I noticed that a new geocache, less than 5 miles from home, had appeared in the listings. So this evening, I went for Little Bear's Episode #1. It's in a wooded area owned by the water utility (according to the posted sign anyway) and accessible from a dead-end road in the adjacent residential area. Very simple, even if the trails were muddy.
After that, I went to find a benchmark near the River Vale library but was unsuccessful. I suspect it was turfed over the last time the town redid the ballfield and I'll leave it for someone else to dig out. Then I went to KFC in Hillsdale to use another of their coupons that I get periodically. Service at this particular KFC is still pretty good, although the manager herself handled my order so I don't know how it is at other times. I noticed that there was an open wi-fi network, although I think it is from next door or further. The signal was weak enough that I had to put the network adapter by the window (one advantage to using an external adapter) in order to connect to the network.
I hadn't done any Kakuro puzzles prior to seeing this puzzle cache. There are some Kakuro solvers on the web, but I wrote my own anyway to see how it goes. I used a generate, test, and backtrack algorithm similar to what I used in solvers for Sudoku and a few other puzzles. Unfortunately, the Perl script is specific to this puzzle because I hardcoded the constraints, but I could always rework that in the next version.

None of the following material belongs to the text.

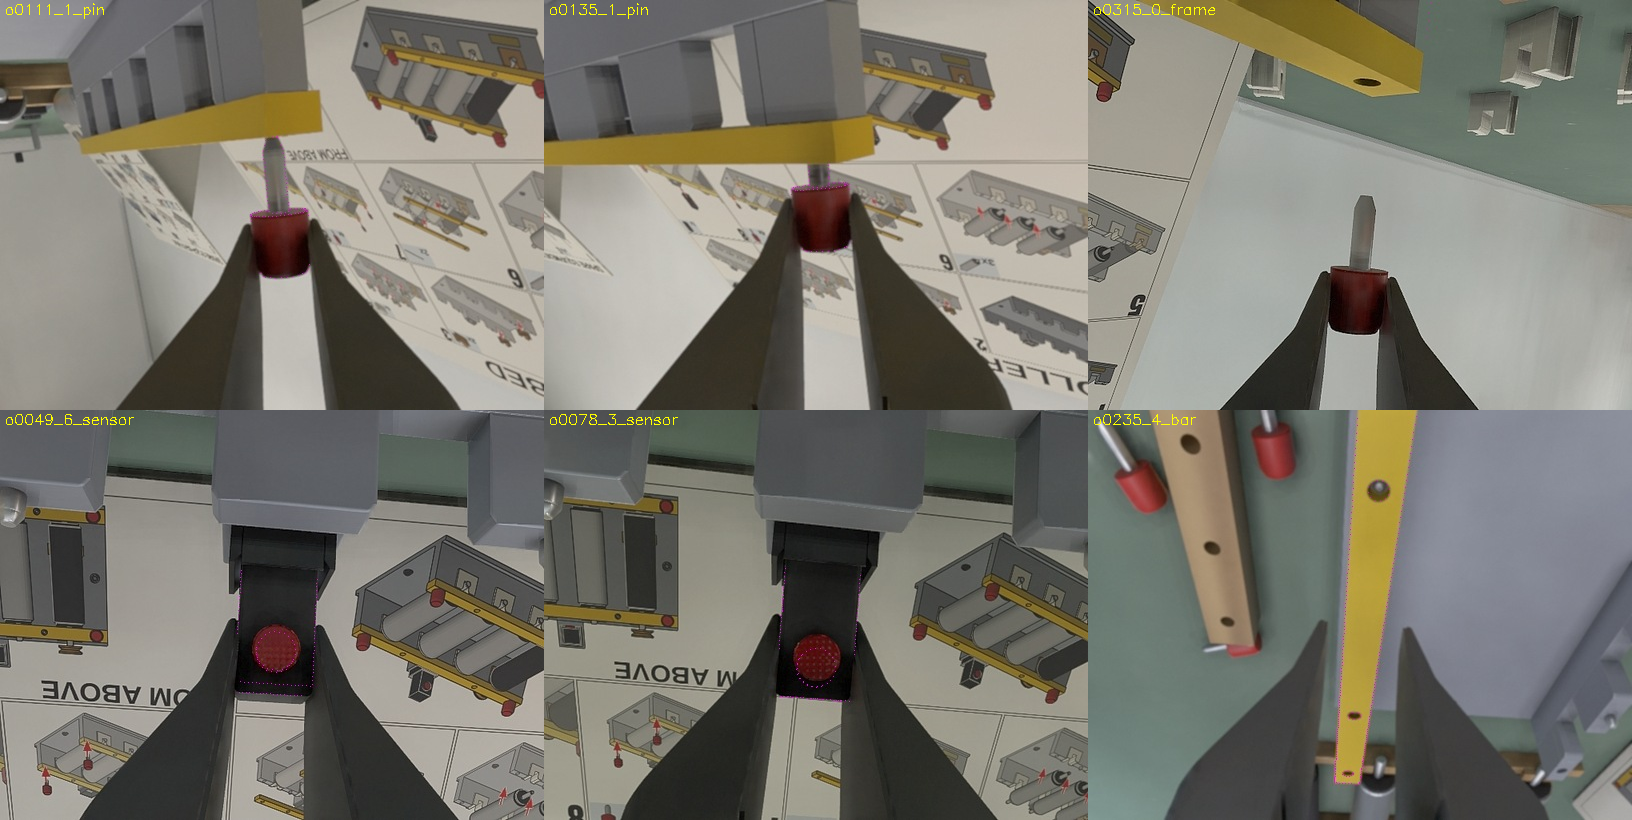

Later, I took a look at some of the Kakuro solvers out there, like this and this. What's really unusual is some programmers go to great lengths to avoid backtracking and consider that approach to not be elegant. Why? Kakuro is NP-complete, so it is possible for some Kakuro puzzles to not be solvable by deduction alone. Once we admit to that possibility, we might as well forget about deduction and just implement backtracking, using the constraints of the puzzle to prune the search tree as much as possible. Typical run times for these solvers are under a second anyway, so it isn't necessary to make the solver any smarter than it needs to be.